I’m going with trial one… not just because I can’t pronounce the trial two drug names and would rather not lose my hair, but mostly because the Nivo/Urelumab is ONLY available to me RIGHT NOW. There’s only one slot left in the trial at NYU, and it’s only available to patients who have just failed certain immunotherapy combos. Like me. The second trial just just just opened, and I was assured that it will be an option a couple of months down the road, if need be.
So instead of getting 75mg of Nivo every two weeks, I’ll be getting 240mg of Nivo and another promising immunotherapy drug. Something new I learned this week is that the more immunotherapy drugs you get, the more adept your immune system becomes at killing cancer. T-Cells have memory, so the effects of immunotherapy are collective. Kathy, an NP on my oncology team, recently said to me, “Jen, we have patients who go through ten different courses of treatment and the eleventh one works, and then they’re healthy for years and years.”
I see this as kind of like a student going to all different math tutors, trying to learn a particular concept. Maybe the first teacher almost gets through, and the student successfully solves a few problems, but is still scratching his or her head. And then a few more tutors help to slightly improve the student’s understanding. Then, just the right tutor walks in and presents the concept from just the right angle and the student has that lightbulb-over-the-head moment. I have been white-knuckle holding on to Kathy’s words – and to the fact that insanely rapid progress in Melanoma treatment means that maybe the tutor that can produce MY lightbulb moment is just finishing up grad school. Ok, I’m done nerding out. The bottom line is that there is hope. There is a lot of fucking hopeful hope.

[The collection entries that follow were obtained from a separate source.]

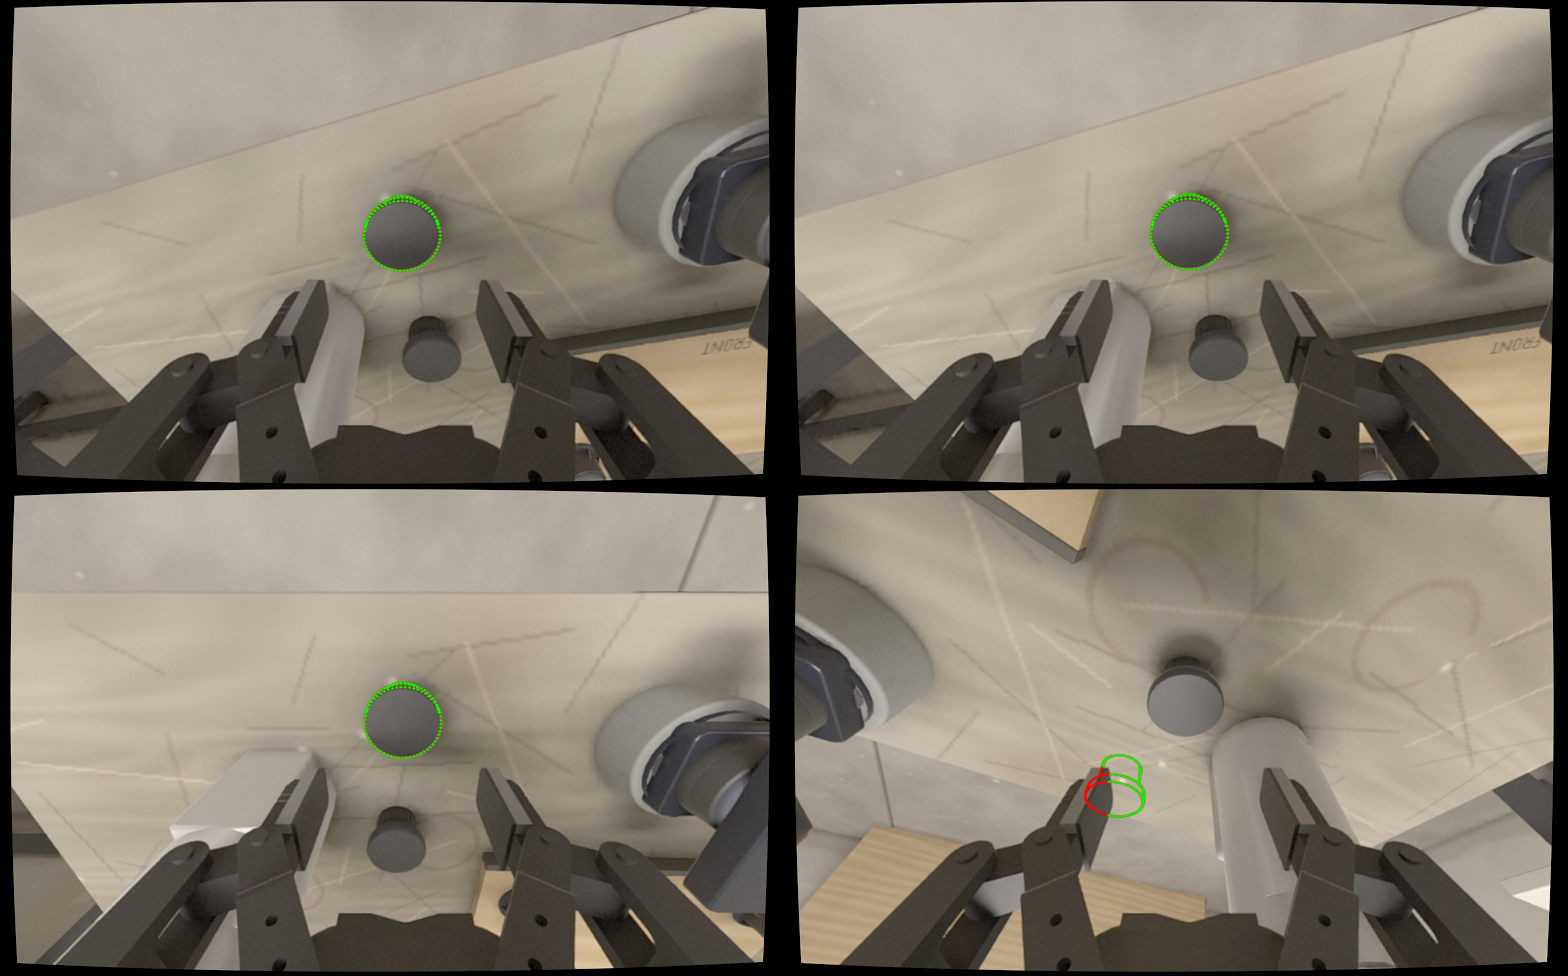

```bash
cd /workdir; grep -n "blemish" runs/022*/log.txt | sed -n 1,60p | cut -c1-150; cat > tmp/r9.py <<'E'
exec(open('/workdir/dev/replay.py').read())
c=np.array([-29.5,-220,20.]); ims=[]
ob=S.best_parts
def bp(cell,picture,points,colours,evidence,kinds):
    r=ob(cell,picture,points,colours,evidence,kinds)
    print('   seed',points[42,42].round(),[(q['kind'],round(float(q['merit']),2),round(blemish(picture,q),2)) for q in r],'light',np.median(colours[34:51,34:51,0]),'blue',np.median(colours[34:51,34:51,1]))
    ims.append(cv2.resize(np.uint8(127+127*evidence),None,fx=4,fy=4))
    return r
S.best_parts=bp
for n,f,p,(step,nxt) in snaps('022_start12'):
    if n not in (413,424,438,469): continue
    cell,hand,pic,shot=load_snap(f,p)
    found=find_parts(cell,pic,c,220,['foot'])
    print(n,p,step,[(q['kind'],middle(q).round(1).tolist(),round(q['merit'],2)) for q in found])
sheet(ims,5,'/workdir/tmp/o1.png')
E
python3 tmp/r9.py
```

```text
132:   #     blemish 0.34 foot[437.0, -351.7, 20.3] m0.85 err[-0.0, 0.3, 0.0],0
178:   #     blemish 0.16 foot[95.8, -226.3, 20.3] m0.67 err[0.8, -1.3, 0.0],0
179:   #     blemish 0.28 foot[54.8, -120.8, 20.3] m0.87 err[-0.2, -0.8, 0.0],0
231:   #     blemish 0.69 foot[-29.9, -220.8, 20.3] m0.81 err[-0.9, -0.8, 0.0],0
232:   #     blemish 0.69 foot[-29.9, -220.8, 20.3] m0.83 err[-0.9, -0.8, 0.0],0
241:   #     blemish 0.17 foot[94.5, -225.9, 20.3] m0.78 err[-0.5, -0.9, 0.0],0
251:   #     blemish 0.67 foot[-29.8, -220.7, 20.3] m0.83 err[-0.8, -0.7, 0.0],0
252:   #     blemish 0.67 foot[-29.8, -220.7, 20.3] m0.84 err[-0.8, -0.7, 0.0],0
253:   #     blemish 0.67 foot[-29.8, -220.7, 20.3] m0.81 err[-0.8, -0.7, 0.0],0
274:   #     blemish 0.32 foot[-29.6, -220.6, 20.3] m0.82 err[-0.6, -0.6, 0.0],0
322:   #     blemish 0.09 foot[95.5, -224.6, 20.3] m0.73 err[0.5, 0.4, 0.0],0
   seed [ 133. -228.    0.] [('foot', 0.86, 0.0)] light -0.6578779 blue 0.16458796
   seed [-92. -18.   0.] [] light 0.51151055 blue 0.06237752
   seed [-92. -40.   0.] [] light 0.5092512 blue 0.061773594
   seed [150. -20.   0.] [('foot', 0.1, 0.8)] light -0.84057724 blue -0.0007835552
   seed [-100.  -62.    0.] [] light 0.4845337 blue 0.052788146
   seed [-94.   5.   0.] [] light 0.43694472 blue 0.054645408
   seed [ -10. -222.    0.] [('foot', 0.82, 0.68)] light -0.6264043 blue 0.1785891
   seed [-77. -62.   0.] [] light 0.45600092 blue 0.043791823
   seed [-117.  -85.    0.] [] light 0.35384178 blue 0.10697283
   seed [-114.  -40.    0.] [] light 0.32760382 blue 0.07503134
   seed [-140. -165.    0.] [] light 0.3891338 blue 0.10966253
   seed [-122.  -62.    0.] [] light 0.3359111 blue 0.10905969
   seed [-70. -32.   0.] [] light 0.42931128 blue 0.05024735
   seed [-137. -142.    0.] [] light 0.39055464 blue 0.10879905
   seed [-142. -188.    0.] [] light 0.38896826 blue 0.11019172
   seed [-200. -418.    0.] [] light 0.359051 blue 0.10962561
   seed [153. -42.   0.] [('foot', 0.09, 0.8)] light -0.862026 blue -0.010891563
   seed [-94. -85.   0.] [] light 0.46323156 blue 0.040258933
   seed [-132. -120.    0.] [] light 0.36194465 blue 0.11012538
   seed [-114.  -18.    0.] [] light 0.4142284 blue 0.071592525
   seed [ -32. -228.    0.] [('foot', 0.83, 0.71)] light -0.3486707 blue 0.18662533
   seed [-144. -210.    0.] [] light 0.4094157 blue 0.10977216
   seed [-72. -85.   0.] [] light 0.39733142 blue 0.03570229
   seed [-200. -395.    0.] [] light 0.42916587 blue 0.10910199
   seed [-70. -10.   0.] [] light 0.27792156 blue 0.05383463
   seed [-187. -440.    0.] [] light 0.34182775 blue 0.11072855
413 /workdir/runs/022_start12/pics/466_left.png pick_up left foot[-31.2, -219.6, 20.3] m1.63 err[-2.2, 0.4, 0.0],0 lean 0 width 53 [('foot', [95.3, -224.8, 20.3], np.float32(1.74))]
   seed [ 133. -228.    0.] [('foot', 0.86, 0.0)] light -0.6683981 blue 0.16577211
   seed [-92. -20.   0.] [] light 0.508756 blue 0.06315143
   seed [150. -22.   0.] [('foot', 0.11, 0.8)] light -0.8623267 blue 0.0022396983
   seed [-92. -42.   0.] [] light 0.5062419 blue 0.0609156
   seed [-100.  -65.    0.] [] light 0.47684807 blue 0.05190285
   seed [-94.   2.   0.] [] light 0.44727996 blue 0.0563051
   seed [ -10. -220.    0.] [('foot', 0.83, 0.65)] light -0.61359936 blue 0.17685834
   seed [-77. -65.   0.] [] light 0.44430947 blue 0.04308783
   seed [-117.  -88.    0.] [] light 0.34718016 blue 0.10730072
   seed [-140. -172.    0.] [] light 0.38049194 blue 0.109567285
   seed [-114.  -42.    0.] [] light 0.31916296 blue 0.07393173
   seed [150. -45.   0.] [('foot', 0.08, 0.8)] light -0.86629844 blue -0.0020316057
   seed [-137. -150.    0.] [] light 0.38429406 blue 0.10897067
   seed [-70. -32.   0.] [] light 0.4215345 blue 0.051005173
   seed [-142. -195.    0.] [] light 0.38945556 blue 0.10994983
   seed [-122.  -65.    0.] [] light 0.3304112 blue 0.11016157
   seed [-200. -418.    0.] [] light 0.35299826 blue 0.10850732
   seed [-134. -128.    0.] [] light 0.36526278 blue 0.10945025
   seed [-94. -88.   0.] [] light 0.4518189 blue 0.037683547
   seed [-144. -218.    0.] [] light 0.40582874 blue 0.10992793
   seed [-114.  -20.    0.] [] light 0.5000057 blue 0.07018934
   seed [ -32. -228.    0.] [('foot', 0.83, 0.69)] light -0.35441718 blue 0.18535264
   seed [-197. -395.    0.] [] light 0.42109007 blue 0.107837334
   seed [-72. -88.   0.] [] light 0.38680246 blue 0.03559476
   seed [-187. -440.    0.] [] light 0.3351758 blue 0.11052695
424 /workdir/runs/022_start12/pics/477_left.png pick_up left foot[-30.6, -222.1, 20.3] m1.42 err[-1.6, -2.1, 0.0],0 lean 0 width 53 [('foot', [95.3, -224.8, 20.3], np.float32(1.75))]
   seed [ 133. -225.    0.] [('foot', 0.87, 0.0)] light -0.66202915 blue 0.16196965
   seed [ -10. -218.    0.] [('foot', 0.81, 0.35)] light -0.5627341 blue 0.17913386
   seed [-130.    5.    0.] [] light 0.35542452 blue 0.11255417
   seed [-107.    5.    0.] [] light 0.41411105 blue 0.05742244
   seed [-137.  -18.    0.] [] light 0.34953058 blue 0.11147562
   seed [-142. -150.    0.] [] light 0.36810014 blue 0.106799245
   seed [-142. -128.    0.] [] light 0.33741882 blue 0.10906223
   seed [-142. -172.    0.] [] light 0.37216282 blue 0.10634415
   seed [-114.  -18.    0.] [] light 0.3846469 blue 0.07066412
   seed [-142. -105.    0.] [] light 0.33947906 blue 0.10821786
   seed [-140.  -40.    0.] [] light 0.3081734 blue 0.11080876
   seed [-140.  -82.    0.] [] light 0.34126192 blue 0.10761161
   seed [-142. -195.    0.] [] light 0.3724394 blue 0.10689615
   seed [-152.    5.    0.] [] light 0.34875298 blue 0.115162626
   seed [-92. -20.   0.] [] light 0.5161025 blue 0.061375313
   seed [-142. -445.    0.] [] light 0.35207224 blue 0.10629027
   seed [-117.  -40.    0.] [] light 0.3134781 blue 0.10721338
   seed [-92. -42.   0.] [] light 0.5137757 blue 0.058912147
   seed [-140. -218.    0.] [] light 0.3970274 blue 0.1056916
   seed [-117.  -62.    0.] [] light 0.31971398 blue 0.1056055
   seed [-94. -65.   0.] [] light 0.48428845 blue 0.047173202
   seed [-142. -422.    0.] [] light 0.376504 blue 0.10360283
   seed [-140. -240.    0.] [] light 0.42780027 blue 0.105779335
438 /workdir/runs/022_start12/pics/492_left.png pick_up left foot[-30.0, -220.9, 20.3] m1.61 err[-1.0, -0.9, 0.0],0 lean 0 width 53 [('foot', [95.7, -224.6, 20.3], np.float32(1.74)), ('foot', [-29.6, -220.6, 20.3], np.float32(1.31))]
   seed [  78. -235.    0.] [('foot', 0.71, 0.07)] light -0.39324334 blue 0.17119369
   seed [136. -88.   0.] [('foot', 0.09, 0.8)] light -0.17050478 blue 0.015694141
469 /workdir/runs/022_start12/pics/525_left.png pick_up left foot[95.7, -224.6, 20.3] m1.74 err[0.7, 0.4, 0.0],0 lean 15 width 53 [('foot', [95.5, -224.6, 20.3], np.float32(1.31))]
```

The past three months have been emotional hell – not so much because I was scared I was going to die as for the fact that I simply didn’t know how I should feel. I was trapped in a holding pattern. I hadn’t the foggiest idea of what 2017 might look like, whether there were risky surgeries or antiquated treatments as hail mary’s on my horizon. I couldn’t make any tangible plans , couldn’t even buy plane tickets to Florida for the upcoming wedding of two of my closest friends. It felt like someone had pressed pause on my spirit. Now that I have a plan A aaaand a plan B, and the confidence that plans C,D,E, and F are already in the pipeline, I finally feel like I have some semblance of control over my world again. I feel like I finally have the energy to jump back on the positivity train. I mean, yeah, I still have a bunch of tumors in my gut. But I ain’t gonna let those bitches stop me from smiling and striving. I’ve often talked about how cancer has waged war on my body. Well, now it’s time for me to wage war on cancer. And lucky me – I’ve got tumor bombs in my pocket.